Paradoksalnie jednak starcie to może mieć pozytywne konsekwencje na przyszłość. Przypomina bowiem, że tak skuteczne narzędzie pozyskiwania wyborców jak programy socjalne może czasem obrócić się przeciwko ich autorom. PiS zmienił system redystrybucji dochodu narodowego, kierując jego strumień również bezpośrednio do kieszeni obywateli. Opierając to jednocześnie na narracji sukcesu: wzrostu gospodarczego i malejącej dziury budżetowej.
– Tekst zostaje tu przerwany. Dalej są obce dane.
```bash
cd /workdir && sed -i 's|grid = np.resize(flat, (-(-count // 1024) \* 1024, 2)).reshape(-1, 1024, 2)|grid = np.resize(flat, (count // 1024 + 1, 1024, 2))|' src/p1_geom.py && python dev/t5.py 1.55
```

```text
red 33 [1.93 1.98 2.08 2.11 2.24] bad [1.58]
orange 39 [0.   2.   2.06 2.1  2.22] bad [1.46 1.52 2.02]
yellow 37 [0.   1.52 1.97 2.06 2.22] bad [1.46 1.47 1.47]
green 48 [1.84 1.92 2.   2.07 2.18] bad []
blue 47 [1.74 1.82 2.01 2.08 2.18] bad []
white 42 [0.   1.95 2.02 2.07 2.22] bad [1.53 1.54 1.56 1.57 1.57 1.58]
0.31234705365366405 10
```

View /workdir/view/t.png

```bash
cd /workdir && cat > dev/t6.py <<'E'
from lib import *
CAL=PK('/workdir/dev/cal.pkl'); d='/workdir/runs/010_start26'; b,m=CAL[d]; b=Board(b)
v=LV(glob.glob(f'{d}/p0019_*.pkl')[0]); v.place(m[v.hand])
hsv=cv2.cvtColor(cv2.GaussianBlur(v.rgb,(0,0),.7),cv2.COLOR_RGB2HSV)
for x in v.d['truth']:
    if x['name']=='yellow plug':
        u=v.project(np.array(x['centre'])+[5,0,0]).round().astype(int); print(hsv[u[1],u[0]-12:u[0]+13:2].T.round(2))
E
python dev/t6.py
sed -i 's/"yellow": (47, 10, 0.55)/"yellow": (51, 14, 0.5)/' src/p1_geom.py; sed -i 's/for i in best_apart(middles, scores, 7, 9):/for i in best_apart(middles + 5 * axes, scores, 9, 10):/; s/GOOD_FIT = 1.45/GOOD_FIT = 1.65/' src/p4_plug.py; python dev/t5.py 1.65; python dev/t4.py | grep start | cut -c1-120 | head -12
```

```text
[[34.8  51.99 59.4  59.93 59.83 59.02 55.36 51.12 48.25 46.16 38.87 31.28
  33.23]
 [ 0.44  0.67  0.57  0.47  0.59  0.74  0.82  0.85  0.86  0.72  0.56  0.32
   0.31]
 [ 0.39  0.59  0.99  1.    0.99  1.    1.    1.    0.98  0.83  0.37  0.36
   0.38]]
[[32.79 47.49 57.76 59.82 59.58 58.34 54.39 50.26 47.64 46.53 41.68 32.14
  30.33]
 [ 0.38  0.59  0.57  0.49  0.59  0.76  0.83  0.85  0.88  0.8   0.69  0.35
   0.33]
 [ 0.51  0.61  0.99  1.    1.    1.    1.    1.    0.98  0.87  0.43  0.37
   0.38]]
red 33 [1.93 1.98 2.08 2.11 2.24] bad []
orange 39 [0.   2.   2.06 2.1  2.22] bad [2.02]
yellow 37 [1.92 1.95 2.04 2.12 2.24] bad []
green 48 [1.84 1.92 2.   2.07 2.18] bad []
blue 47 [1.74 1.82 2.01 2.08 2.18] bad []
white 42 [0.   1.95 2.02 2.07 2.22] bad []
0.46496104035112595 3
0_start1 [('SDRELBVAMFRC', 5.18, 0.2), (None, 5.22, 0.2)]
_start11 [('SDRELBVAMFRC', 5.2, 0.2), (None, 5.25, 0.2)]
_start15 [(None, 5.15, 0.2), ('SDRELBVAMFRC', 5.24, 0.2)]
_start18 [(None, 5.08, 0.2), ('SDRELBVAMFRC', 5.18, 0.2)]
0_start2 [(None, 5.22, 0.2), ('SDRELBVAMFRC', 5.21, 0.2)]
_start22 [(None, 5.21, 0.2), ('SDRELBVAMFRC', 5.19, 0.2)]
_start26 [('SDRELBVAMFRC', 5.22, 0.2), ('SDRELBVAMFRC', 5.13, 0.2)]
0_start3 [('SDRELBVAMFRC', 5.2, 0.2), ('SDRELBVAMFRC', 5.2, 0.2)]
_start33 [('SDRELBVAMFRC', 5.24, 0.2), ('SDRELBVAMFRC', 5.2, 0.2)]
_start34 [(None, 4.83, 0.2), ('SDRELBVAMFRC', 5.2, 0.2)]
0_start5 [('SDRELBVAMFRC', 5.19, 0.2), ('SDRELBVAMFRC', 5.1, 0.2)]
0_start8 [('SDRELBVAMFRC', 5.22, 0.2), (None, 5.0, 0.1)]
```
To suma mająca dawać Polakom poczucie stabilizacji, psychologiczne przekonanie, że państwo troszczy się o ich bezpieczeństwo.
To lepsze samopoczucie obywateli pozytywnie odbijało się w sondażach i wskaźnikach zadowolenia Polaków. Zwłaszcza że nowy proces redystrybucji dochodu nie wywoływał dotąd skutków ubocznych w postaci podwyższenia podatków czy innych cięć. Jeżeli więc całościowy bilans jest na plus, wszystko wydaje się być w porządku. A jeżeli jest w porządku, to gotówkowy „system dawania szczęścia" można twórczo rozwijać w miarę politycznych potrzeb. 300+ na każdego ucznia to kontynuacja takiego sposobu myślenia, który stanowi kojący okład na doraźne polityczne problemy.
I właśnie takie podejście bezwzględnie rewidują dziś opiekunowie niepełnosprawnych i ich wysokie żądania finansowe. Bo nagle okazuje się, że system redystrybucji ma swoje ograniczenia, o czym najwyraźniej zapomniano.
Kiedy kilka lat temu z roszczeniami niepełnosprawnych starł się premier Donald Tusk, protestującym nawet nie przyszło do głowy, aby żądać tak wiele. 500 zł w żywej gotówce po wyrównaniu renty socjalnej budziłoby wręcz społeczne zdziwienie.
Dziś protestujący nie tylko śmiało formułują tego typu żądania wobec rządu, ale też – ich skala nikogo nie razi. Zadziwia raczej postawa rządu; jak to się dzieje, że PiS, który obiecał opiekować się obywatelami, nie chce wyciągnąć ręki do jednej z najsłabszych grup społecznych?